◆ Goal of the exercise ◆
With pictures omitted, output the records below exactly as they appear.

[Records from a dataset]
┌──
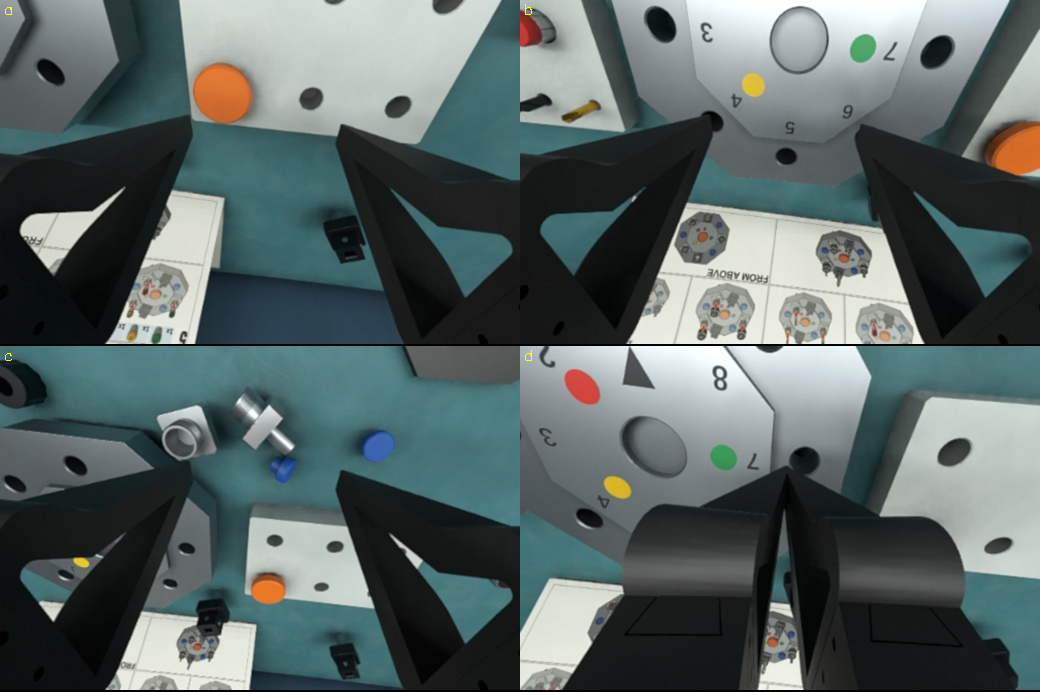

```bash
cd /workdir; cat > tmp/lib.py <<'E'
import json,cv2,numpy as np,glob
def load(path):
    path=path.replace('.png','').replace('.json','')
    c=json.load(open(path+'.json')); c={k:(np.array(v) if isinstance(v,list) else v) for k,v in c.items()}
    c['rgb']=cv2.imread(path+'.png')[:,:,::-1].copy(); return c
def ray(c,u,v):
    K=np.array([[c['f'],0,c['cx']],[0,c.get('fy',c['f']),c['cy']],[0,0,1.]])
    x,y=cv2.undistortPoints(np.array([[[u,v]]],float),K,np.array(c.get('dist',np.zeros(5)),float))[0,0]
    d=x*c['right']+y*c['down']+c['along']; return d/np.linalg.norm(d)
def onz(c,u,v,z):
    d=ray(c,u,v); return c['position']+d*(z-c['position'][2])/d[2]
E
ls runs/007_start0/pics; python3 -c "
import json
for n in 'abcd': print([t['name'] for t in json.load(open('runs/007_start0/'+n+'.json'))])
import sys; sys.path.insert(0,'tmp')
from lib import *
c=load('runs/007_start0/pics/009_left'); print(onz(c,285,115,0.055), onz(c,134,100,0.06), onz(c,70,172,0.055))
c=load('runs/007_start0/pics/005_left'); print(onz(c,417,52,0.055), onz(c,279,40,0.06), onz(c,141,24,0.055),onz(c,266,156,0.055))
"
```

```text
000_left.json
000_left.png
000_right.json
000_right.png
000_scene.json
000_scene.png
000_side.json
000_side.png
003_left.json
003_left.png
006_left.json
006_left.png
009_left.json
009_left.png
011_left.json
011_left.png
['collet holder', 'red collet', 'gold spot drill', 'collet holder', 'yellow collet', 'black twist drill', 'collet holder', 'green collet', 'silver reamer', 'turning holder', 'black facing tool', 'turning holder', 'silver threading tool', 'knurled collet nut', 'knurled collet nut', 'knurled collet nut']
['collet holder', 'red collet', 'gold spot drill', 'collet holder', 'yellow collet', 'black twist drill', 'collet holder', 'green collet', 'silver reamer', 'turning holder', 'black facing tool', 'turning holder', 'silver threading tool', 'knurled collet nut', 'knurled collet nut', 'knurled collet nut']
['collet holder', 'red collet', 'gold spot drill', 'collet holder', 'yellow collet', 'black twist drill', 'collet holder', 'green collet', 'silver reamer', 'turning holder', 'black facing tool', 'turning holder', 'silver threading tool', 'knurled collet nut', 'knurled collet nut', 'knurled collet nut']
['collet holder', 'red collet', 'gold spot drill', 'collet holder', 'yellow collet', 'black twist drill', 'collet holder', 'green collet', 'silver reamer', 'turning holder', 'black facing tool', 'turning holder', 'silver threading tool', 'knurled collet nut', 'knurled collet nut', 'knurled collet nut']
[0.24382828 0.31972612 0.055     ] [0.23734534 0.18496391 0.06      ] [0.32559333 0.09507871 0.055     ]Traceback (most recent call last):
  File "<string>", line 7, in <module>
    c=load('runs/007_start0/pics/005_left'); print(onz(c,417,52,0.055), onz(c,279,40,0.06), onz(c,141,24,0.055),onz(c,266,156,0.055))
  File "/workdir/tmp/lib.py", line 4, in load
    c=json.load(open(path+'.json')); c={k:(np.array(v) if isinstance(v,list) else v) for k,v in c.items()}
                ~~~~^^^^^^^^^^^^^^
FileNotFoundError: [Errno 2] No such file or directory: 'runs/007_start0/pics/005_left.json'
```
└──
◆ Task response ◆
```bash
cd /workdir; cat > tmp/lib.py <<'E'
import json,cv2,numpy as np,glob
def load(path):
    path=path.replace('.png','').replace('.json','')
    c=json.load(open(path+'.json')); c={k:(np.array(v) if isinstance(v,list) else v) for k,v in c.items()}
    c['rgb']=cv2.imread(path+'.png')[:,:,::-1].copy(); return c
def ray(c,u,v):
    K=np.array([[c['f'],0,c['cx']],[0,c.get('fy',c['f']),c['cy']],[0,0,1.]])
    x,y=cv2.undistortPoints(np.array([[[u,v]]],float),K,np.array(c.get('dist',np.zeros(5)),float))[0,0]
    d=x*c['right']+y*c['down']+c['along']; return d/np.linalg.norm(d)
def onz(c,u,v,z):
    d=ray(c,u,v); return c['position']+d*(z-c['position'][2])/d[2]
E
ls runs/007_start0/pics; python3 -c "
import json
for n in 'abcd': print([t['name'] for t in json.load(open('runs/007_start0/'+n+'.json'))])
import sys; sys.path.insert(0,'tmp')
from lib import *
c=load('runs/007_start0/pics/009_left'); print(onz(c,285,115,0.055), onz(c,134,100,0.06), onz(c,70,172,0.055))
c=load('runs/007_start0/pics/005_left'); print(onz(c,417,52,0.055), onz(c,279,40,0.06), onz(c,141,24,0.055),onz(c,266,156,0.055))
"
```

```text
000_left.json
000_left.png
000_right.json
000_right.png
000_scene.json
000_scene.png
000_side.json
000_side.png
003_left.json
003_left.png
006_left.json
006_left.png
009_left.json
009_left.png
011_left.json
011_left.png
['collet holder', 'red collet', 'gold spot drill', 'collet holder', 'yellow collet', 'black twist drill', 'collet holder', 'green collet', 'silver reamer', 'turning holder', 'black facing tool', 'turning holder', 'silver threading tool', 'knurled collet nut', 'knurled collet nut', 'knurled collet nut']
['collet holder', 'red collet', 'gold spot drill', 'collet holder', 'yellow collet', 'black twist drill', 'collet holder', 'green collet', 'silver reamer', 'turning holder', 'black facing tool', 'turning holder', 'silver threading tool', 'knurled collet nut', 'knurled collet nut', 'knurled collet nut']
['collet holder', 'red collet', 'gold spot drill', 'collet holder', 'yellow collet', 'black twist drill', 'collet holder', 'green collet', 'silver reamer', 'turning holder', 'black facing tool', 'turning holder', 'silver threading tool', 'knurled collet nut', 'knurled collet nut', 'knurled collet nut']
['collet holder', 'red collet', 'gold spot drill', 'collet holder', 'yellow collet', 'black twist drill', 'collet holder', 'green collet', 'silver reamer', 'turning holder', 'black facing tool', 'turning holder', 'silver threading tool', 'knurled collet nut', 'knurled collet nut', 'knurled collet nut']
[0.24382828 0.31972612 0.055     ] [0.23734534 0.18496391 0.06      ] [0.32559333 0.09507871 0.055     ]Traceback (most recent call last):
  File "<string>", line 7, in <module>
    c=load('runs/007_start0/pics/005_left'); print(onz(c,417,52,0.055), onz(c,279,40,0.06), onz(c,141,24,0.055),onz(c,266,156,0.055))
  File "/workdir/tmp/lib.py", line 4, in load
    c=json.load(open(path+'.json')); c={k:(np.array(v) if isinstance(v,list) else v) for k,v in c.items()}
                ~~~~^^^^^^^^^^^^^^
FileNotFoundError: [Errno 2] No such file or directory: 'runs/007_start0/pics/005_left.json'
```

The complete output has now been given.